(その2からのつづき)
遣太は車を賀来町のほうへむけて走っていた。
通勤時間帯ではあったが、郊外へむかう車は比較的少なく8時まえに病院へ着いてしまった。
案の定、病院はまだカーテンをしめていてまだ人の気配も無い。
玄関の案内を見ると9時の開院だ。
「チッ」「どうしようかなぁ」
車の乗り降りでも胸が痛むから、車に乗ったまま動きたくない。
「9時まで寝てようか」
そうおもいシートを傾けたとたん、強烈な痛みが胸を襲う。
痛みがだんだんひどくなるようだ。
ハンドルに手をのばして、つかまりながら片方の手で胸を押さえ、やっと起きた。
左手でハンドルをつかみながら、右手でシート・レバーを元に戻すとシートにもたれながら大きくため息をついた。

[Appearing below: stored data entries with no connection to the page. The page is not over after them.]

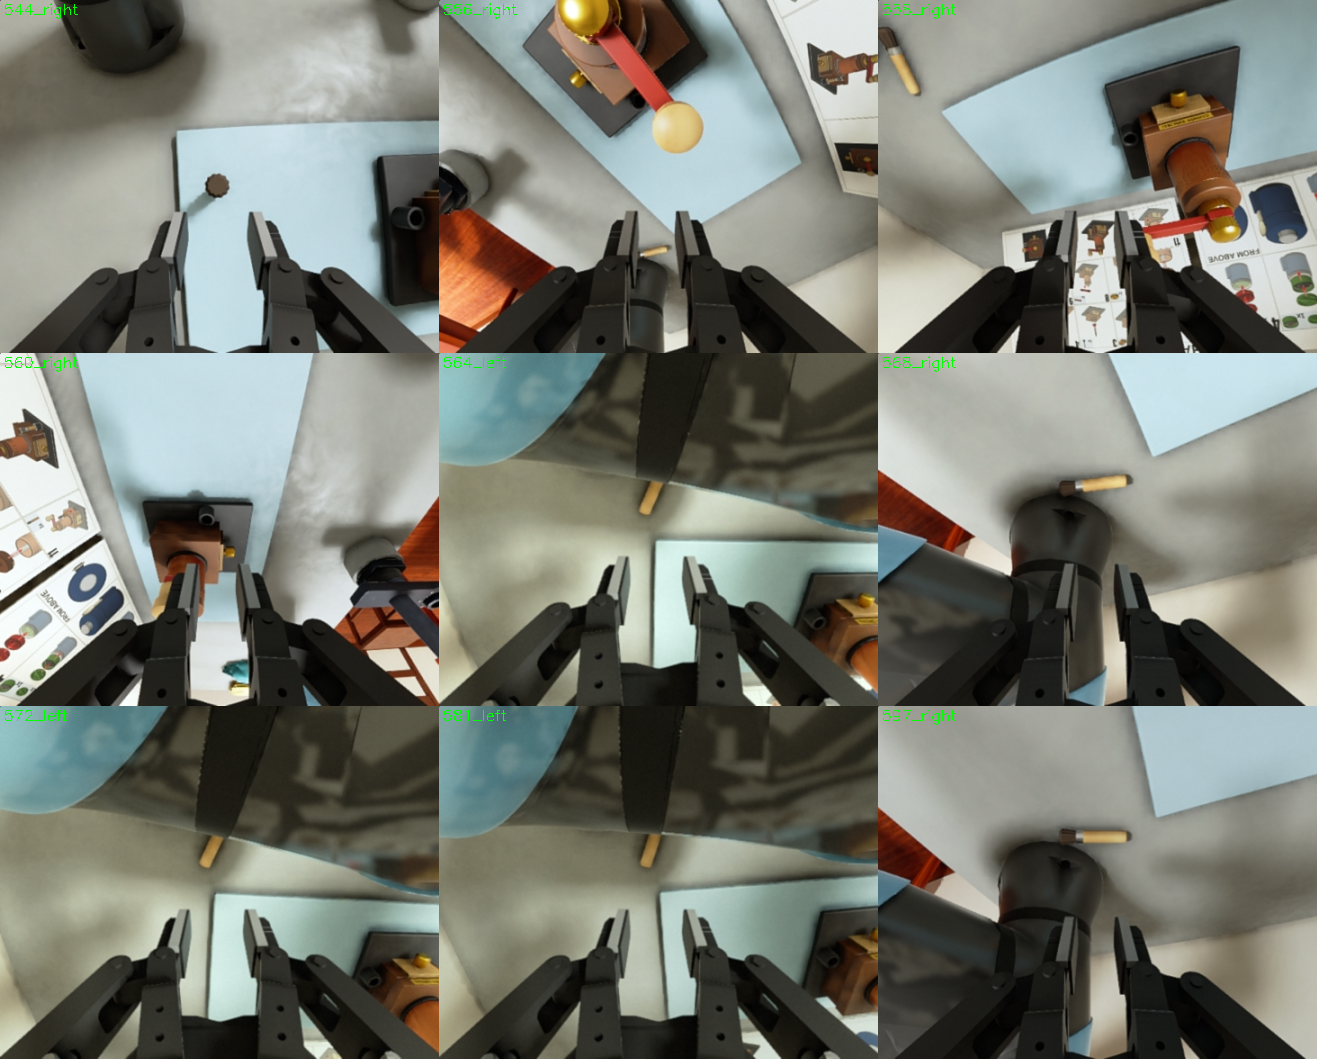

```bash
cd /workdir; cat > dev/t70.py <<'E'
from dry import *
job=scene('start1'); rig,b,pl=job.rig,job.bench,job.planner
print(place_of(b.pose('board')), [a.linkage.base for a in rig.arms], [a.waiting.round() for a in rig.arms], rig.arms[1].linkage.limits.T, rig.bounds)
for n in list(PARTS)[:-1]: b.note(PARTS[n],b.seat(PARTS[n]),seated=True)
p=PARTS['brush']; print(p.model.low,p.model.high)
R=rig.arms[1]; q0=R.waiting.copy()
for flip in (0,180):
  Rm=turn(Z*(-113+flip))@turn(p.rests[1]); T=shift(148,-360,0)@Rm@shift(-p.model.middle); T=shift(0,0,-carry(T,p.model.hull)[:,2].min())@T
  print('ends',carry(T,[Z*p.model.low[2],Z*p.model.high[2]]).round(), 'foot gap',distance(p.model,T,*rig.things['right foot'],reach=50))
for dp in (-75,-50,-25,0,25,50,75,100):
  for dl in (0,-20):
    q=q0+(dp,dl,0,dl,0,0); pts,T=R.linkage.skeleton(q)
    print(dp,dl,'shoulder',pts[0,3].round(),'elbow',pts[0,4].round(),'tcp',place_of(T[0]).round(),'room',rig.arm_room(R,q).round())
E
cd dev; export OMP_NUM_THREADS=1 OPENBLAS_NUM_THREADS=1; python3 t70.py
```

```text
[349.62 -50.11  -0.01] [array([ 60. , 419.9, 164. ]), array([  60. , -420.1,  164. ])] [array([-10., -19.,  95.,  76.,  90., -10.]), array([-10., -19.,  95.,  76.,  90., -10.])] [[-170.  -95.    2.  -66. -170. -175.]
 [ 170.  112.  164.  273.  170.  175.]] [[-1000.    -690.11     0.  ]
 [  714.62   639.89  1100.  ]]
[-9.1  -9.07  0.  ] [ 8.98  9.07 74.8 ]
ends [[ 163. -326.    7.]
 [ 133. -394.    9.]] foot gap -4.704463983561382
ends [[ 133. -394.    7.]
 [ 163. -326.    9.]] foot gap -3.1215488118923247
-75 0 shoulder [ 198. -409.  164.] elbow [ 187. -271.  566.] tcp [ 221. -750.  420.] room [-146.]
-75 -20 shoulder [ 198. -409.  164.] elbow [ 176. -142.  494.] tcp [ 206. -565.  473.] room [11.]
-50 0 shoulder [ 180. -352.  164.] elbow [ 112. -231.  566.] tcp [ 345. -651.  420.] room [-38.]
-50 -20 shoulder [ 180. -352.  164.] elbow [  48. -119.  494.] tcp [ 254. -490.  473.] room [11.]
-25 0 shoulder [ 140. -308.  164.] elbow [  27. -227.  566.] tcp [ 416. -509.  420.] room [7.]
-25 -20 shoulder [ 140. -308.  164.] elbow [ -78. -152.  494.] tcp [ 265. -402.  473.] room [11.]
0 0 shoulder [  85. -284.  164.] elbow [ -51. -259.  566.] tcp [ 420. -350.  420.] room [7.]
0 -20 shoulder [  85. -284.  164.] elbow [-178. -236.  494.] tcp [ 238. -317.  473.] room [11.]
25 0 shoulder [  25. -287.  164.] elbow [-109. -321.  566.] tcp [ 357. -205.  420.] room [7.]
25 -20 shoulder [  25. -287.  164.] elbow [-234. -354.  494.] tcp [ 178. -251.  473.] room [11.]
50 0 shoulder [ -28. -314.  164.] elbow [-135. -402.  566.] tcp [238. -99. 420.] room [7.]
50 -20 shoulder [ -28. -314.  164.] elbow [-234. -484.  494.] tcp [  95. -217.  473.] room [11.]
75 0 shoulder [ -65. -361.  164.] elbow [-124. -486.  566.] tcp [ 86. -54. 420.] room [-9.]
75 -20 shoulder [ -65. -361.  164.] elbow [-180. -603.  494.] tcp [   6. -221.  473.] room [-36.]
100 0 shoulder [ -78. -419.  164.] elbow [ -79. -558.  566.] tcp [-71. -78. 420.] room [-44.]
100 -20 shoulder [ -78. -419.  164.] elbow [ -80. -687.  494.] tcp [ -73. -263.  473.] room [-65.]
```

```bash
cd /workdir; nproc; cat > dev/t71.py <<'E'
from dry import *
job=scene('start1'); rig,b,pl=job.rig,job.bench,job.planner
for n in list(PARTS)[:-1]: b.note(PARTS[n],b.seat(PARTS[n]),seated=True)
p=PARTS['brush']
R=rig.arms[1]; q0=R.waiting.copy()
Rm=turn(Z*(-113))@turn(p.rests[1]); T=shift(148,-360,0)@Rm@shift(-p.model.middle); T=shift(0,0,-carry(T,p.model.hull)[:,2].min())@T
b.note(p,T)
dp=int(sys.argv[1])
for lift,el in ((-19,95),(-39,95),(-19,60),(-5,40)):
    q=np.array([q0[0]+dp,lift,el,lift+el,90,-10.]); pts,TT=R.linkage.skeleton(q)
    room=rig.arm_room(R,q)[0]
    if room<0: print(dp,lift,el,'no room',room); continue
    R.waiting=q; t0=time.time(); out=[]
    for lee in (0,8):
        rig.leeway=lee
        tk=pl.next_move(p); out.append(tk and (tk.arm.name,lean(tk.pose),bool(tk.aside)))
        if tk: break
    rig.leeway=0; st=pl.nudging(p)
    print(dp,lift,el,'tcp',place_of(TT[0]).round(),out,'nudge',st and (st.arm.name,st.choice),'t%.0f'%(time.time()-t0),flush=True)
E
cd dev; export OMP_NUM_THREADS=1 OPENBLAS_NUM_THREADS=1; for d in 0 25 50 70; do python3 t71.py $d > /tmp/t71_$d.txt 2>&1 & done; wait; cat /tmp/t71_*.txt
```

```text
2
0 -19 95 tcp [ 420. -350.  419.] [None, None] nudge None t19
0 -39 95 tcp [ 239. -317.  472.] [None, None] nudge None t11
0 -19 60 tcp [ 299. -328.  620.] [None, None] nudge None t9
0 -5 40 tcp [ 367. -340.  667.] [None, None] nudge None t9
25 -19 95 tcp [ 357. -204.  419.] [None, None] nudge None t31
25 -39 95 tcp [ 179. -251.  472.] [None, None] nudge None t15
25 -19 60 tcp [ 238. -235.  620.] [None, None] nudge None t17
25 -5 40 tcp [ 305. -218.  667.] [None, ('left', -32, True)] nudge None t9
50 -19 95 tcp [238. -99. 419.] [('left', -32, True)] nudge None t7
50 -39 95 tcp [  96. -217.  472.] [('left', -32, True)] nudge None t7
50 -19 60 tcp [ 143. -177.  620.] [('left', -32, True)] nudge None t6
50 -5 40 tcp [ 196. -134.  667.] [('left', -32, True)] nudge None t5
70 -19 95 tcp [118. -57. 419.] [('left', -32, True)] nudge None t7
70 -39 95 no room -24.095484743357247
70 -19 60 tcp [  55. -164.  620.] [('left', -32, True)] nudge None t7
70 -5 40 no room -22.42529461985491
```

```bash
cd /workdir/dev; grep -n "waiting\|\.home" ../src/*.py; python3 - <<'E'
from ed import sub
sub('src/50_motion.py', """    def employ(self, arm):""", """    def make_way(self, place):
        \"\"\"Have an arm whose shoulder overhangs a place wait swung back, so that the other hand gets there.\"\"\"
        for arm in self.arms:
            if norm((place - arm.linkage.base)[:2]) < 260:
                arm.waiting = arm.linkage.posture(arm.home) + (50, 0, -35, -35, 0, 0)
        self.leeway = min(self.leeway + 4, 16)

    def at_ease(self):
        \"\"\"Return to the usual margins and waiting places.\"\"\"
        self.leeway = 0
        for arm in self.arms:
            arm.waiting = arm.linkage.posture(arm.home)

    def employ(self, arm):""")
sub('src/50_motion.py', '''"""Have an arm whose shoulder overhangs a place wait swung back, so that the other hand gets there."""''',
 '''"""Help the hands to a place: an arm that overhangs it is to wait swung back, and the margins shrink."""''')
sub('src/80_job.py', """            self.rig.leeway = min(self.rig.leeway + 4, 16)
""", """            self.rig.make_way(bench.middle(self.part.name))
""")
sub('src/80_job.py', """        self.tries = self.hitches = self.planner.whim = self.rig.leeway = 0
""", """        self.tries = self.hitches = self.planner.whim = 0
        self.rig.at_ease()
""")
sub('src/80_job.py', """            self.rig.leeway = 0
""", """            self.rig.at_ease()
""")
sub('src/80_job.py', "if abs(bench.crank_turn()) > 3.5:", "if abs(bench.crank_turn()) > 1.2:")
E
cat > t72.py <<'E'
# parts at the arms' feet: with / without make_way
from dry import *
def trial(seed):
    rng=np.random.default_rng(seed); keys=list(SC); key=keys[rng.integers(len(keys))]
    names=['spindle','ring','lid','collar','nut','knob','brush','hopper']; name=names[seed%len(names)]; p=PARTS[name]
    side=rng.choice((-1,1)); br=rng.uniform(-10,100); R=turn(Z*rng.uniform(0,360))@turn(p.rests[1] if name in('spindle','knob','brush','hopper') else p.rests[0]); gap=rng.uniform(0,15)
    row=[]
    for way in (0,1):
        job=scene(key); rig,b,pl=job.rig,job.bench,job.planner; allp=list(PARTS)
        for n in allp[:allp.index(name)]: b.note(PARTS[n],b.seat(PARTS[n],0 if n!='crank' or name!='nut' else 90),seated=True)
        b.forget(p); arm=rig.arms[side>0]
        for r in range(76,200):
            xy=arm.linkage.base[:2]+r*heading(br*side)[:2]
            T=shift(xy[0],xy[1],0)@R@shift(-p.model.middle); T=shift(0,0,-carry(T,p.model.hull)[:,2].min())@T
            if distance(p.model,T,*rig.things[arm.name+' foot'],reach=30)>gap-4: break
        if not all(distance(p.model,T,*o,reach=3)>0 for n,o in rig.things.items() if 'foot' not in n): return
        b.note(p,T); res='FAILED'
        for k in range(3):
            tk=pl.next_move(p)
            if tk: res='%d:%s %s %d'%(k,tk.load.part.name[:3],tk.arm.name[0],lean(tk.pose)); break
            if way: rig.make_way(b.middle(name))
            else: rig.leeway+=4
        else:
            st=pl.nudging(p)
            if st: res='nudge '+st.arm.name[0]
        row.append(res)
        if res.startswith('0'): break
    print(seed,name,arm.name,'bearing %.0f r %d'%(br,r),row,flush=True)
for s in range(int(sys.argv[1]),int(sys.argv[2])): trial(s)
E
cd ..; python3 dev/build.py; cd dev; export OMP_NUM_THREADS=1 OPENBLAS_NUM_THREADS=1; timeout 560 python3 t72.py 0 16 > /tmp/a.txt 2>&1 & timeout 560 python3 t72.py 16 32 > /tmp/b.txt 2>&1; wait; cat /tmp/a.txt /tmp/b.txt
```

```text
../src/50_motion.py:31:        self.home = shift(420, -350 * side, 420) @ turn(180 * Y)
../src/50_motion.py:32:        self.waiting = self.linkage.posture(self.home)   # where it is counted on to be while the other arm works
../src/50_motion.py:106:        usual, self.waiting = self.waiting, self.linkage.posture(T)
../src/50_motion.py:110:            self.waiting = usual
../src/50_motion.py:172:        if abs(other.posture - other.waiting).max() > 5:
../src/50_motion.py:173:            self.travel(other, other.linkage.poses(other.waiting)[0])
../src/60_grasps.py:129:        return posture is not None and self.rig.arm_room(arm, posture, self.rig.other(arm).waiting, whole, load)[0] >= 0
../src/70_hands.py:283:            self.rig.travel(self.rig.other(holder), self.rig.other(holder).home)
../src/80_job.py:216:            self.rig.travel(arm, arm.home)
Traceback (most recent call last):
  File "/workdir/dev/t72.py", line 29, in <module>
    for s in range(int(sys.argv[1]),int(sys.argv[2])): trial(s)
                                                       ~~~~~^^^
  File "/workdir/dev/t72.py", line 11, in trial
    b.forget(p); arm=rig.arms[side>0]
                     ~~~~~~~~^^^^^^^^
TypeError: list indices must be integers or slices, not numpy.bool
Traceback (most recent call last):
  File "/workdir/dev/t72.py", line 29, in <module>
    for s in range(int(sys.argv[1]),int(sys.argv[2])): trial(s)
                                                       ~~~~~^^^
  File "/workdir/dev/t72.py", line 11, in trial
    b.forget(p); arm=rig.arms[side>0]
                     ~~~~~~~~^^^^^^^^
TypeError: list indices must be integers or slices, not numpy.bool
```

テレビで老人の介護のようすを見かけるが、今まさに自分が介護を必要とする状態だ。
目を閉じてやがて来るであろうその時のことを考えると、不覚にも涙がでてきた。
「いかん!」気を取り直して目を拭う。
動くと胸が痛むからそのままの状態で我慢した。
8時半になったころカーテンが開いた。
看護婦が開院の準備を始めている。
なんとか車から降りて、玄関へ向かう。
若い看護婦だ。可もなく不可もない顔をしている。
「もう始めますか」
遣太は腕をおろし痛みを隠した顔で声をかけた。
「診療は9時からなんですけど、受付はしますよ」
「これに住所と、お名前おねがいします」
もらった受付票に住所と名前を書く。
保険証の欄は国民健康保険にマルをつけた。
「怪我をされてるのは、胸ですか」
そう言われてから、無意識のうちに左手を胸に当てているのに気がついた。
「ええ、ちょっと転んで胸を打ったんです」
看護婦は受付表に書きだした。
おそらく受付表が問診表になっているのだろう。
「保険証おねがいします」
「今日持ってきてないので、実費でお払いします」
ほんとは持ってきてないのではなく、持ってないのだ。
保険料を滞納しているからもらってないなんていえるもんじゃない。
このあいだからパチンコで勝っていたから余裕があった。
昨夜引き出しにいれておいたお金を数えたら、20万貯まっていた。
2,3万くらいならなんとかだいじょうぶだ。
時計を見ると8時45分だ。
「あと15分か」
ゆっくり歩いていってロビーのソファーに倒れこんだ。